You have probably had at least one terrible job in your life. Perhaps your current job is a terrible one. (Keep hope alive; things will improve at some point.) The pain may be physical or emotional or a combination of the two. While it seems like the world is ending while you’re going through a terrible job, but you will eventually be able to say, “I learned some things on that job.” Read on for more on such pithy thought patterns.
Some People Can’t Get Good Jobs
What brings people to rotten jobs? There are economic reasons. Often, it’s other factors. Some just have no connections. Consider all the good things in your life right now. Did knowing someone help you get that possession or position? It’s unclear if a lack of connections is the cause or the effect.
Also, it’s hard to land a good job when you’re too socially paralyzed to circulate your resume. Lack of confidence or social skills can leave you with the jobs that will hire anyone and not care if you’re as socially inept as an aardvark. You can spot these people. You think, “Wow, (s)he is too smart to be working here.” You are probably right, but the lack of social skills or connections have them where they are.
Workers Aren’t Paid Enough to Offer Good Service
You know how angry we all got when the pandemic started, and all those celebrities started singing and lecturing us about how to act from their Fort Knox-style mansions? That’s how angry we get at people who gripe and complain about not being treated like royalty by service workers.
Think about it from the worker’s point of view. The worker is earning minimum wage only because it’s illegal to get paid less. The business owner is fully aware that 50 percent more people are needed in this establishment to treat all the customers properly. Still, he’s not about to spend that kind of money so you get served properly. And the worker you’re mad at might be doing the work of three people because the other two people decided not to show up for work today (and since the place is already understaffed, this person then is probably doing the work of five people). So we strongly advise you to consider what’s going on outside of your little bubble before you yell at someone for not mistaking you for the British royal family.
The Job is Rotten Because the Boss is Rotten
Let’s talk about bosses some more. Bosses, especially bosses in chain restaurants, can be despicable people to work for. The employees you are interacting with probably work for an owner that lives in another state or country, and if the restaurant turns a $1 million profit and an auditor finds he could have made $1,000,000.01, the owner will fire everyone and hire a bunch of rookies, because money is the only thing he cares about. So the poor employees on the floor are already on high-stress alert just for walking in the front door. Most rotten jobs are less about the customers or job description and more about what motivates you. If you know that you will get zero appreciation from who pays you, it will be much harder to provide good service. But you will learn more about what constitutes good and bad leadership in this situation than you ever will reading books about leadership (written by “leaders” who learned about “leadership” by reading other books).
If you do get stuck dealing with a rotten employee, that person is rotten for the same basic reason – “I’m here for what it will do for ME!” That’s why employees need to be as good to other people as possible, even if the environment sucks.
It’s OK to Have a Rotten Job
You know when you’re just sitting down to dinner or after-dinner amusement the phone rings and you reluctantly answer it only to find out it’s some telemarketer wanting you to take some insipidly stupid phone survey? Once you hang up in anger, you move on to what you were doing before the phone rang. Of course, that poor soul that called you is trying to earn enough money to survive to the point where (s)he can get a better job.

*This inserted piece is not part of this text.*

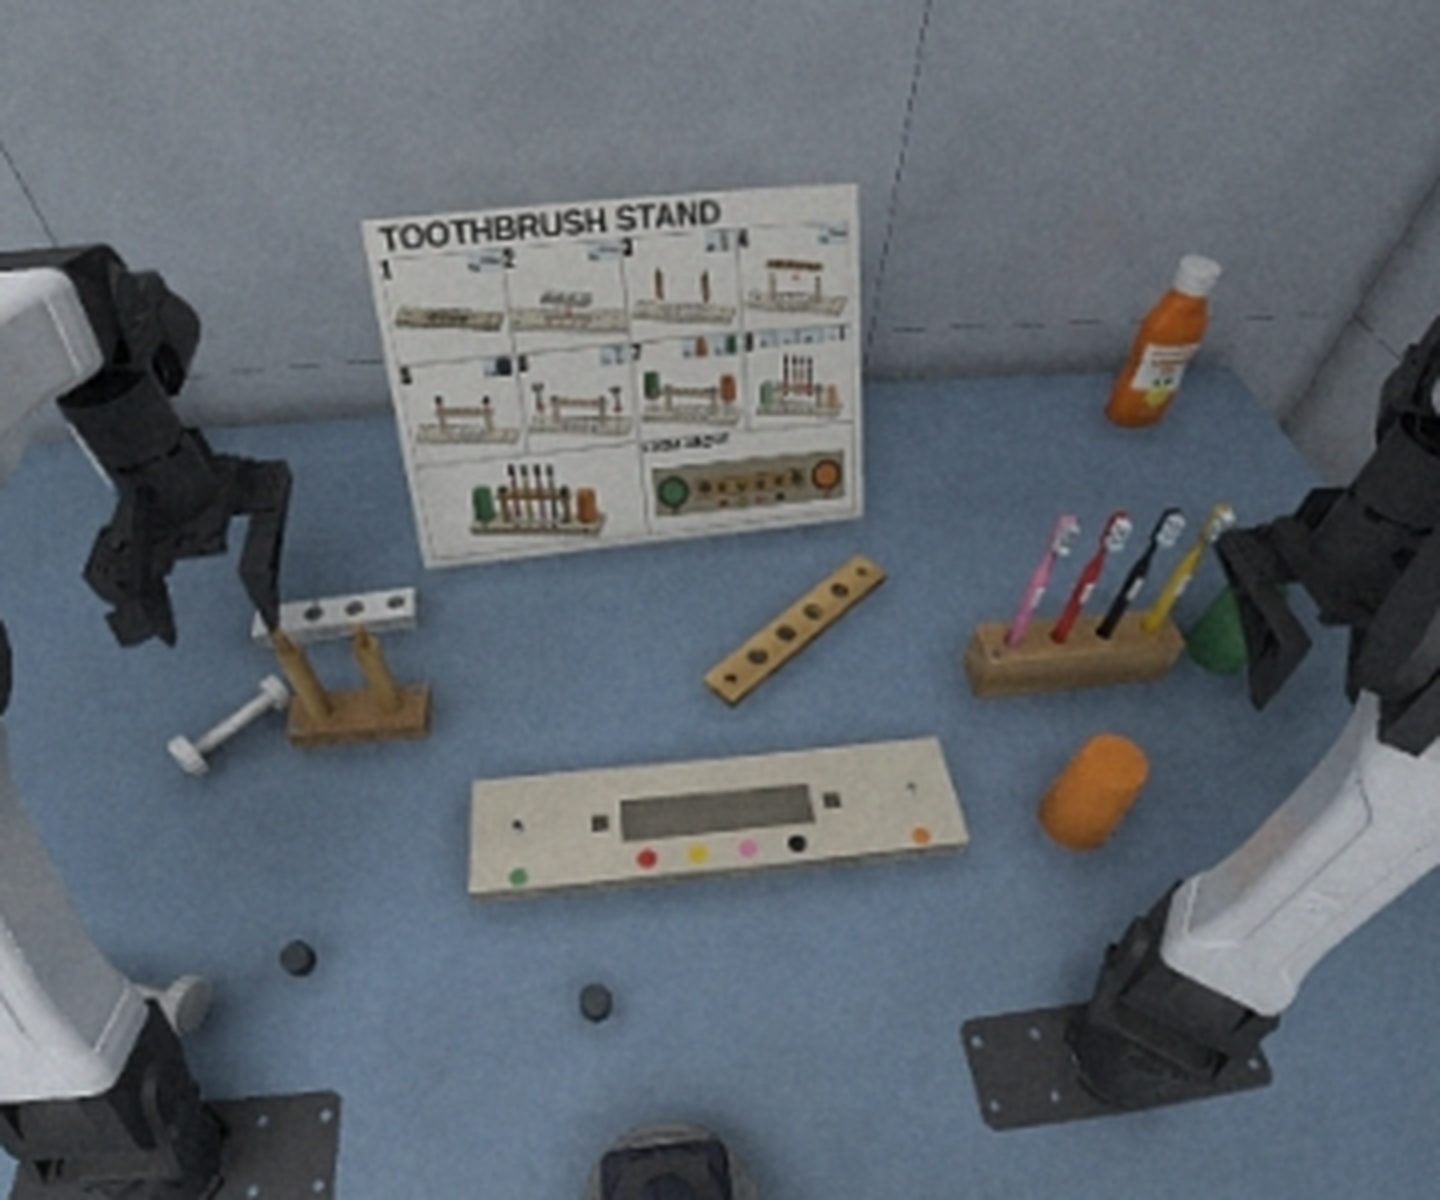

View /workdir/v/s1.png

Those jobs are referred to as “disposable jobs” because, as the name implies, those workers can easily be fired. Otherwise, many of us would still be mopping floors, bagging groceries, cleaning bird cages, or working jobs of similar ilk. These jobs do teach you things, even if they are bad things – what a horrible boss is like, getting paid less than what it takes to live on Earth, or what “terrible working conditions” truly means. You also learn a lot of good things – a solid work ethic, how to treat people well, and developing a personal vision (I’m getting out of here as soon as I save enough/qualify for something better/etc.).
As long as the world is filled with imperfect people, there will be jobs that are imperfect – even severely imperfect. But what you learn on that job can carry you far into the future if you apply it appropriately to future work.